Perempuan, Pengungsi, dan Anak yang Pertama Tersingkir
Dampaknya nyata dan memilukan. Badan-badan PBB yang mengurusi isu-isu kemanusiaan kini terpaksa memutar otak—dan mengerat anggaran.
UNFPA, yang bekerja dalam isu kesehatan seksual dan reproduksi, melaporkan pemangkasan drastis di wilayah-wilayah rentan seperti Republik Demokratik Kongo, Haiti, Sudan, dan Afghanistan. Klinik tutup, tenaga medis dikurangi, bantuan untuk korban kekerasan seksual dihentikan.

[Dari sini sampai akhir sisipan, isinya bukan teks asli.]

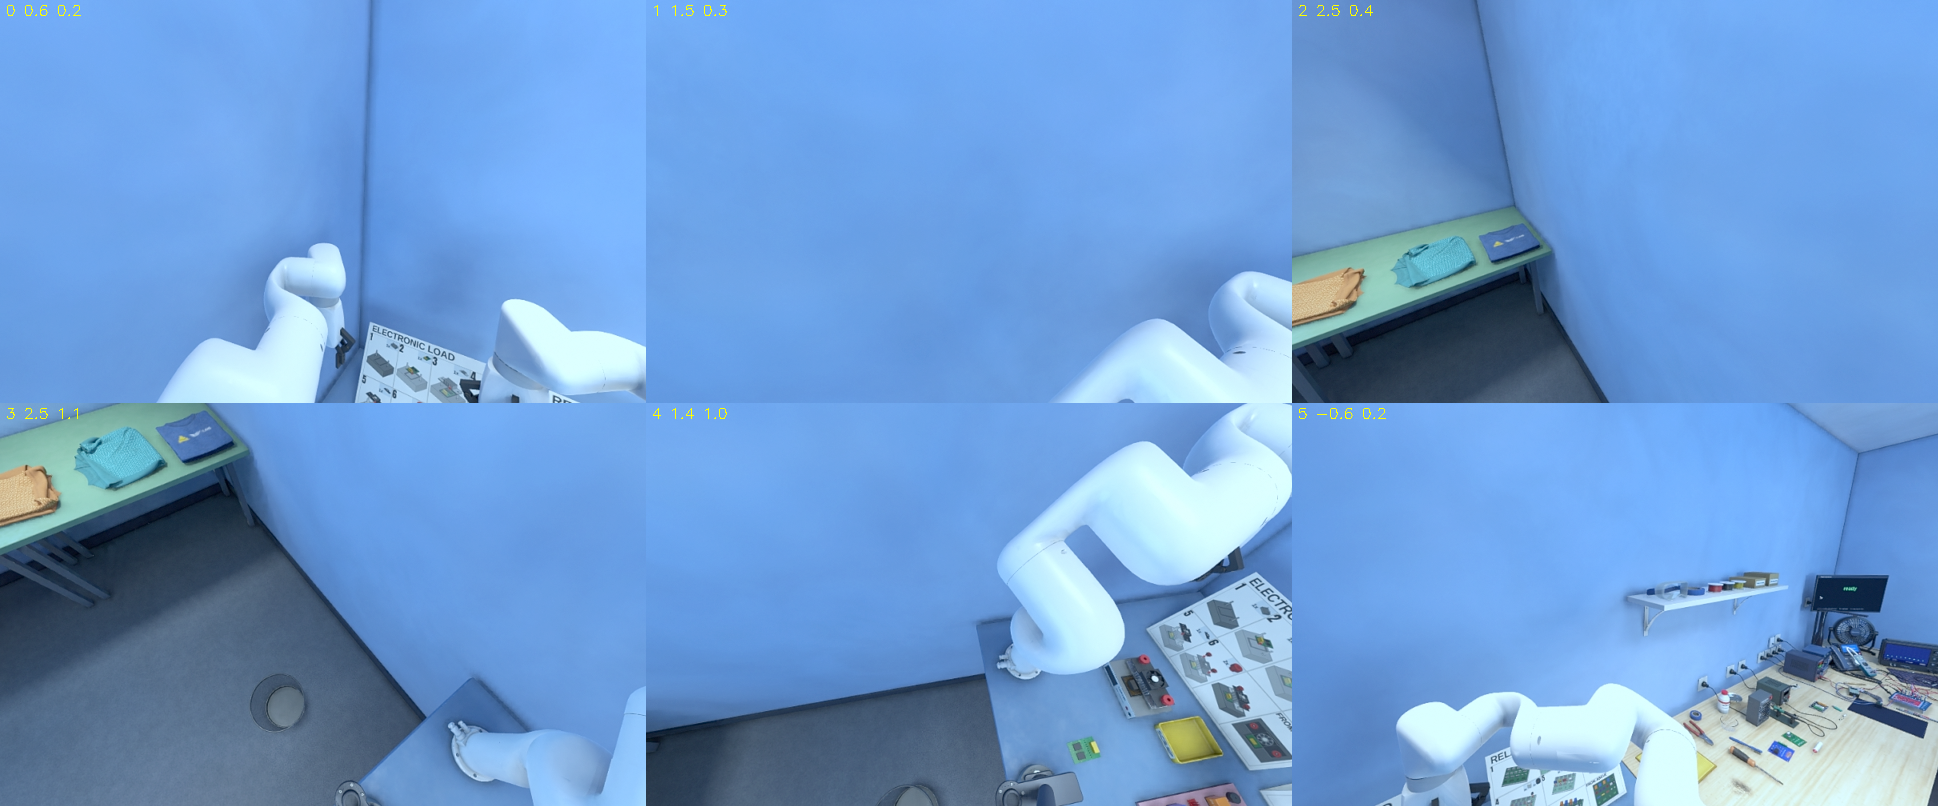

Di Mozambik, hampir 750 ribu pengungsi menghadapi risiko kelaparan, penyakit, dan kekerasan tanpa perlindungan dasar. UNHCR menyatakan bahwa dana yang tersedia hanya mampu menutup sepertiga dari total kebutuhan.
UNAIDS di Tajikistan juga kehilangan 60 persen dari dukungan dana untuk program HIV. Akibatnya, klinik tutup, distribusi PrEP berhenti, bahkan kegiatan sosialisasi yang menyelamatkan jiwa pun dihentikan.
Ironisnya, dunia tak sedang kekurangan uang. Belanja militer global justru meningkat. Tapi bagi anak-anak di Sudan yang 250 ribu di antaranya harus putus sekolah karena dana pendidikan tak tersedia, janji-janji kemanusiaan tinggal cerita kosong.
Kekerasan berbasis gender di Kongo naik 38 persen. Di Haiti, upaya melawan kolera tak bisa lagi dilanjutkan. Dan di Ukraina, di tengah perang yang masih berlangsung, hanya 25 persen dari kebutuhan kemanusiaan yang terpenuhi.
UN80: Upaya Bertahan di Tengah Badai
Melihat realitas ini, Sekjen PBB António Guterres pada Maret lalu meluncurkan program reformasi bernama “UN80”, menyambut usia ke-80 tahun PBB dengan janji efisiensi dan modernisasi. Salah satu strategi paling drastis yang sedang dipertimbangkan: pemangkasan hingga 20 persen tenaga kerja PBB demi memangkas tumpang tindih dan menekan biaya.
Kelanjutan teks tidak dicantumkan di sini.